I think it is unlikely that the cheat grass you see came with fertilizer. If you are talking about the same thing as we call cheat grass, it is downy brome. Downy brome is an opportunist plant it germinates easily and quickly. It has shallow roots so will survive with just enough moisture to wet the soil surface. It is a fall annual, but I believe that even plants that germinate in the spring will produce seed.

Downy brome is not a native plant but it most likely originated in Russia. Was probably brouhgt here in grain and grass seed. I don't remember of there being much when I was growing up. I do remember a small patch of it near the shelterbelt. My parents called it wild oats. By the 1950's it was quite widespread.
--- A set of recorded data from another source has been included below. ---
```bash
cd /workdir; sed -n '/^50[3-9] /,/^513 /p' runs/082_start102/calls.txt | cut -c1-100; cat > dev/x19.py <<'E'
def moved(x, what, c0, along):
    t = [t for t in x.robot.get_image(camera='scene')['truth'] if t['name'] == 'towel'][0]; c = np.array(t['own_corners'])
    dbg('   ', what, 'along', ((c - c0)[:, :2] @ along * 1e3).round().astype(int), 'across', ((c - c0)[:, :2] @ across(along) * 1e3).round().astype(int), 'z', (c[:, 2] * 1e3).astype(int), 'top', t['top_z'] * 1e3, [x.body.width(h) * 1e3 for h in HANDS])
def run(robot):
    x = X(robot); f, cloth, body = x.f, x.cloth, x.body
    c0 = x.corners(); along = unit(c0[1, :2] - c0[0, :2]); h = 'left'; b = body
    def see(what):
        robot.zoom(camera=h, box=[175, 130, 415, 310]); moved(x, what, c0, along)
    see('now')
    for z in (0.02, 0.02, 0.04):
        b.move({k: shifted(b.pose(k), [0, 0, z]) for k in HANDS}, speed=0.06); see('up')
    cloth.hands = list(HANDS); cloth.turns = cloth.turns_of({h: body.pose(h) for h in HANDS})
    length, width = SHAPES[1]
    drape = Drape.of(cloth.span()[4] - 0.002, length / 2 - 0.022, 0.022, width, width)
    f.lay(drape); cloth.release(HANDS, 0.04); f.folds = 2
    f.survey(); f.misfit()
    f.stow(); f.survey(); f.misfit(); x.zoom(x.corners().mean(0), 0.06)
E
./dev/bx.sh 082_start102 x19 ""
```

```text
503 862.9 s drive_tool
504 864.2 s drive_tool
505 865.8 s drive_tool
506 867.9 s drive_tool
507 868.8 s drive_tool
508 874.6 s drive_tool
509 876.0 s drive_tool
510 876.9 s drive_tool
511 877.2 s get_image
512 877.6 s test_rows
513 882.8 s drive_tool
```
It would be hard to list all the ways the seed from it can be spread. It will stick to the hair of animals and to clothing. It can be introduced in seed or in hay. The wind is probably responsible mostly for spreading it. Whirl winds make a great seeder of light seeds from grasses.
 
But wouldn't depend on how its mined as to the posability of forein material? Do you know where in Canada the potash comes from?
 
I'm pretty sure the dealer told me the urea I bought came from............yep....China. Maybe that is why it cost $430 a ton when a couple of years ago it was half that.
 
ammonium nitrate is made from fuel using the same process, in many cases same equipment, that made the bombs in WWII.

What other fertelizers rely on fossil fuels to produce?